Apenas 17 días separan dos escenas que hoy explican el delicado presente de la provincia. Por un lado, el mensaje del gobernador Gustavo Melella ante la Legislatura, donde no hubo referencias de fondo a la situación económica. Por otro, la exposición del ministro de Economía, Alejandro Barroso, ante la comisión de Presupuesto, donde finalmente comenzaron a aparecer los números que el Gobierno había evitado mostrar.

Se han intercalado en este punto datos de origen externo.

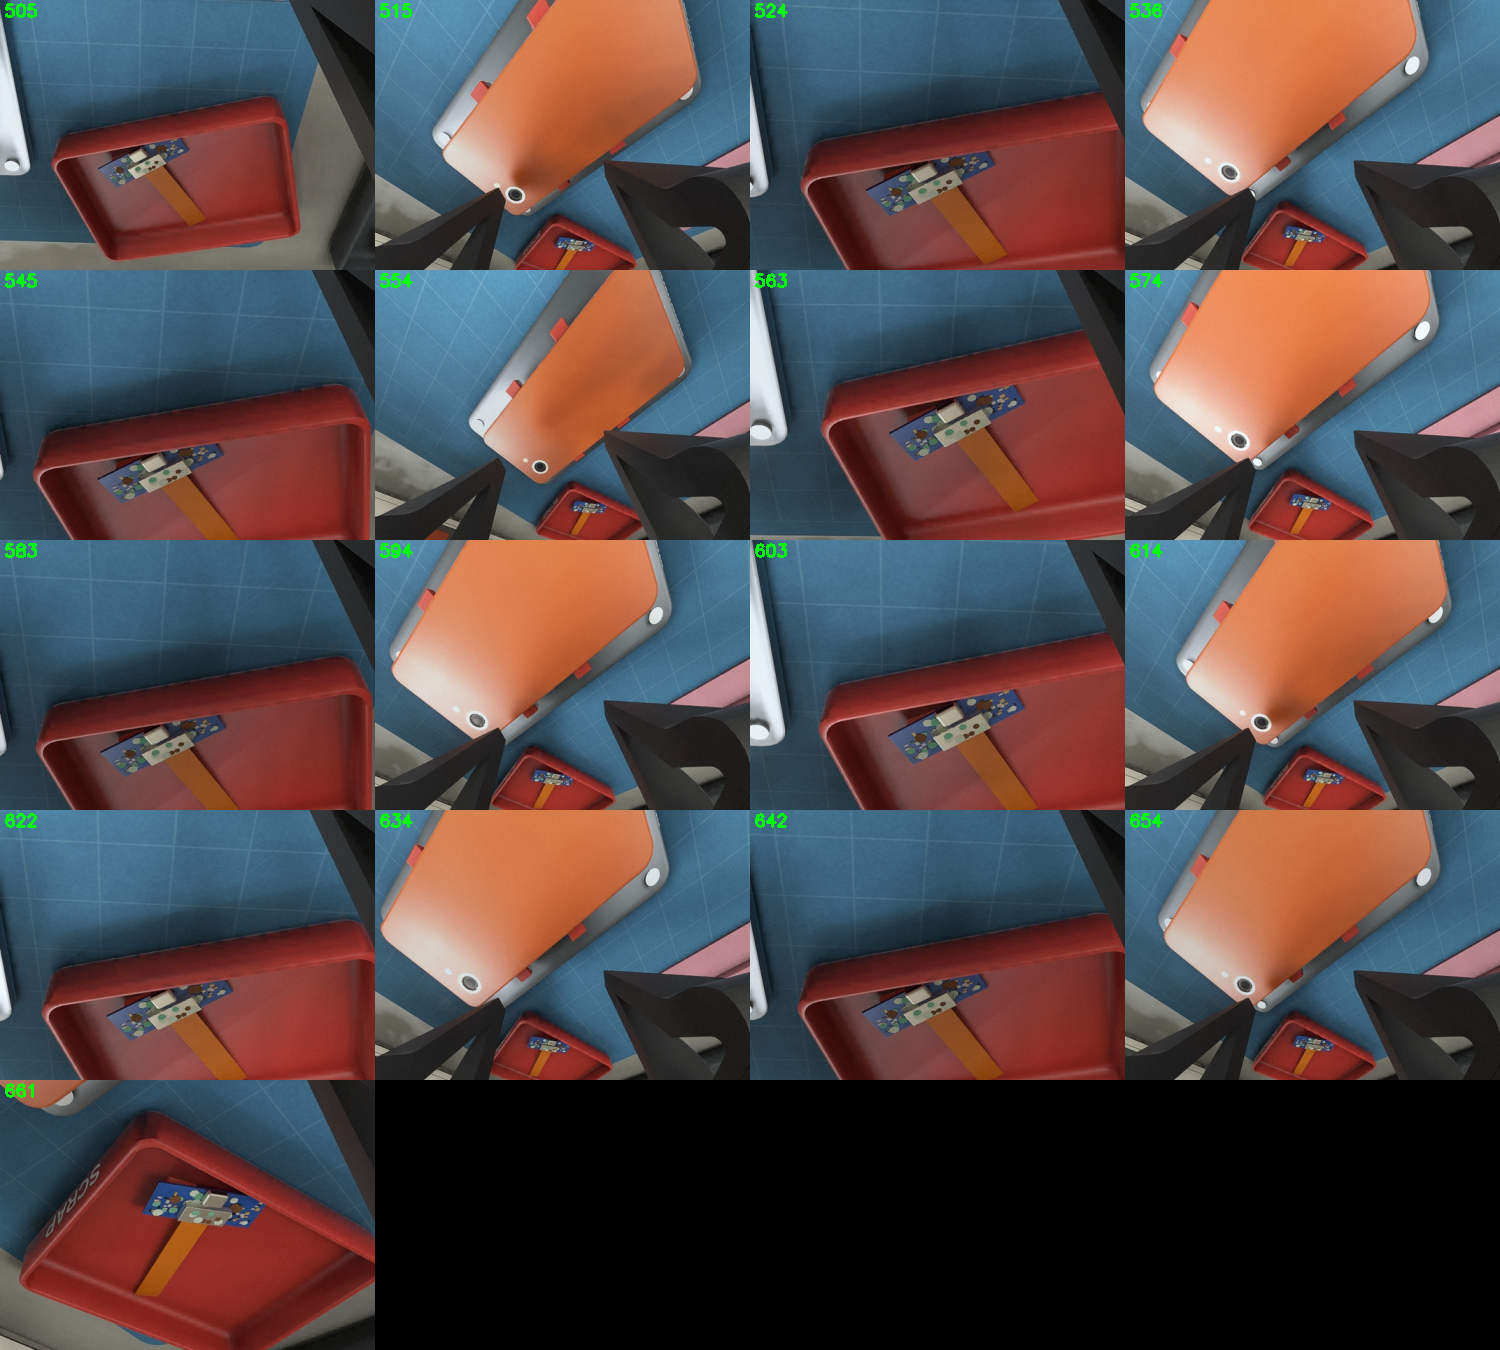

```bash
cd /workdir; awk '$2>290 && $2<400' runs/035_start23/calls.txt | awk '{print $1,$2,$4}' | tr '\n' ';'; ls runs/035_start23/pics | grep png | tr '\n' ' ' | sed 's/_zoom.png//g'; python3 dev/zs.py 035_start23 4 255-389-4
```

El contraste es contundente: mientras el mandatario provincial se permitía incluso especular con una eventual reforma constitucional, la realidad financiera avanzaba en sentido contrario, hasta derivar en un escenario que hoy roza el riesgo de cesación de pagos.
Durante su discurso de apertura legislativa, Melella omitió cualquier referencia concreta al estado de las cuentas públicas. No hubo advertencias, ni diagnóstico, ni señales de alerta.
Sin embargo, menos de tres semanas después, el propio Gobierno llevó a la Legislatura una imagen que expone un déficit acumulado superior a los $226.000 millones, con un rojo mensual sostenido y una deuda flotante en expansión.
Ese dato no solo cambia el escenario: lo redefine.
La presentación de Barroso ante la comisión que preside Matías Lapadula dejó en claro que la provincia enfrenta serias dificultades para sostener su funcionamiento:
Crece la presión sobre el pago a proveedores
Se instala la posibilidad de abonar salarios en cuotas
Se proyecta una fuerte restricción en la actividad estatal
En los pasillos legislativos, el diagnóstico es cada vez más explícito: el Gobierno intenta ahora administrar las consecuencias de una crisis que no fue anticipada públicamente.
Lejos de anunciar un plan de ordenamiento estructural, lo que comenzó a trascender es un paquete de medidas que busca ganar tiempo:
Emisión de letras para financiar el déficit
Evaluación de nuevos impuestos
Reprogramación de pagos
Estas herramientas, sin embargo, no resuelven el problema de fondo. Por el contrario, profundizan un esquema de endeudamiento que ya aparece como uno de los factores centrales del deterioro financiero.
El escenario que se empieza a delinear es el de un Estado que podría entrar en una dinámica de parálisis:
Menos obra pública, menor capacidad de respuesta y una administración enfocada exclusivamente en sostener lo básico.
En términos concretos, esto implica una retracción casi total de la actividad estatal, con impacto directo en la economía local.
El giro en apenas 17 días deja una pregunta inevitable:
¿Se trató de una falta de previsión o de una decisión política de no exponer la gravedad de la situación?
Lo cierto es que hoy el Gobierno se enfrenta a una realidad que ya no puede ocultar. Y mientras intenta instalar la idea de una crisis heredada o inevitable, los números muestran que el problema es actual, profundo y sin una salida clara en el corto plazo.
En ese contexto, la discusión ya no pasa por proyectos a futuro, sino por algo mucho más urgente: cómo evitar que la provincia entre en una crisis aún mayor, con consecuencias directas sobre trabajadores, proveedores y el conjunto de la sociedad fueguina.